Editor: Alan Christopherson, M.S.
Core Ideology’s Bloody Road to Utopia
It doesn’t seem to make any sense. I have written on several occasions about the tacit approval of terrorism communicated by leading evangelicals in the New Calvinist movement. One such leader protested in a recent article that ISIS atrocities in Iraq were being exaggerated. Well, gee, that just isn’t fair. I have also written about the fact that many well-known evangelicals voted for President Obama. This seems perplexing.
Now, after all of the bantering back and forth between groups about school prayer, and religious groups meeting at school, etc., we find out that public schools across the nation are promoting Islam. One such report can be found here.

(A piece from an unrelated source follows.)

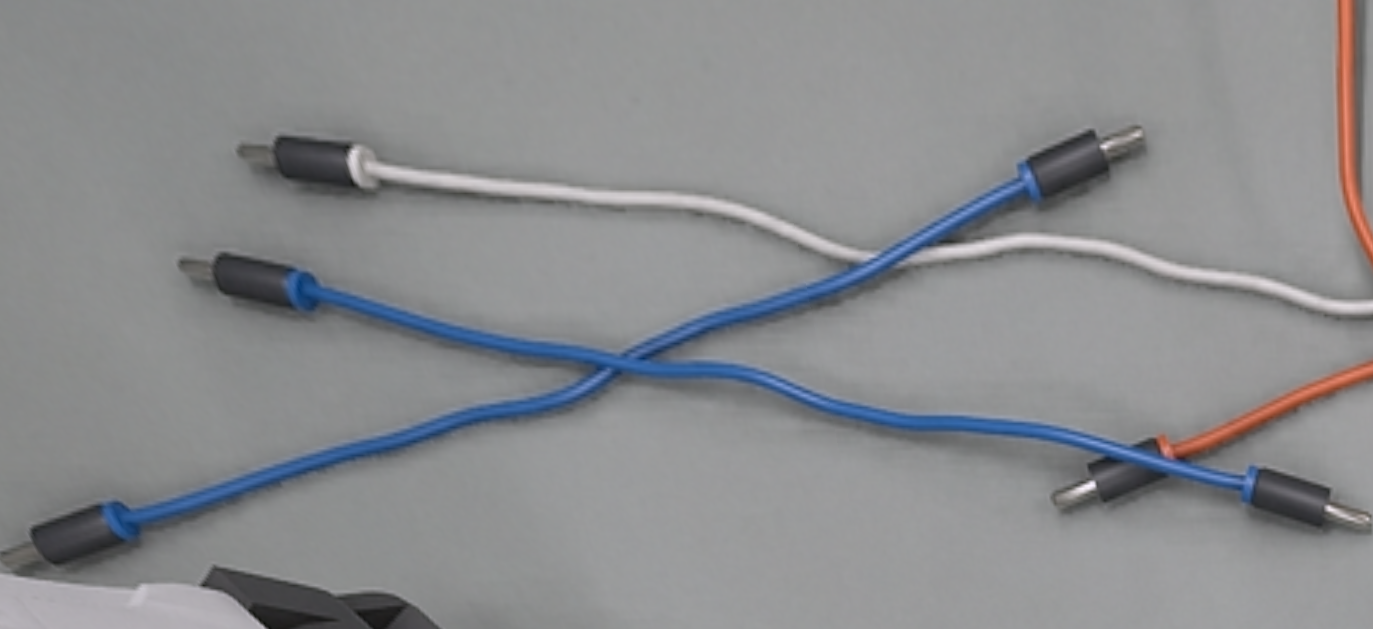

What’s going on? Regardless of the brutality and horrors perpetrated by Islam, people whom conservatives disagree with, but would stop way short of suggesting they support Islamic brutality, are conspicuously aloof from standing against Islam’s virus-like infiltration. It’s almost like there is something they have in common with Islam that they deem very important.
And that’s exactly the case.
Sure, liberals vehemently reject the brutality of Islam with all prejudice, but there is a more egregious enemy plaguing the earth; those who believe mankind can self-govern. This isn’t an oversimplification; liberals believe that utopia can be reached if the right mediators between truth and mankind are ruling, and the great unwashed masses are obediently following without question. All of the bloodletting is due to half-hearted endeavors. Yes, Islam is a religion of peace; there would be peace if everyone would only see that they know what’s best for the world. For another example of this, see “Democrat.”
And that my friend is the ideological tie that binds. The American principle of a government by the people and for the people is a tough nut to crack, and it requires whatever it takes. Quibbling about innocent blood is beside the point, that’s collateral damage and necessary sacrifices for the common good. Once Islam has served its purpose in helping socialism destroy self-governing, Plato’s philosopher kings can sort it all out with more bloodletting.
It’s all very ugly, and that’s “unfortunate,” but alas, that bloody road leads to utopia.
What America needs is a Patriot Party. Few conservatives really understand the true ideology of the original framers of the constitution, even fewer Republicans, and I venture to guess not a single Democrat. How bad is it? Even Rush Limbaugh doesn’t recognize the colonial Puritans for the Islamic socialist pigs that they were and has unwittingly endeared them to our children through recently published books. Moreover, and sadly, Ayn Rand, a Russian immigrant, has probably shown more understanding on this issue than anyone in the past 70 years.
We are in big, big, trouble. As an aside, that’s why I think Immel’s TANC 2012 sessions need to be viral. Really, we need to have a weekend pizza party and get a good video redo on that as well. Nevertheless, the transcripts are presently available. His three sessions really nail the big picture.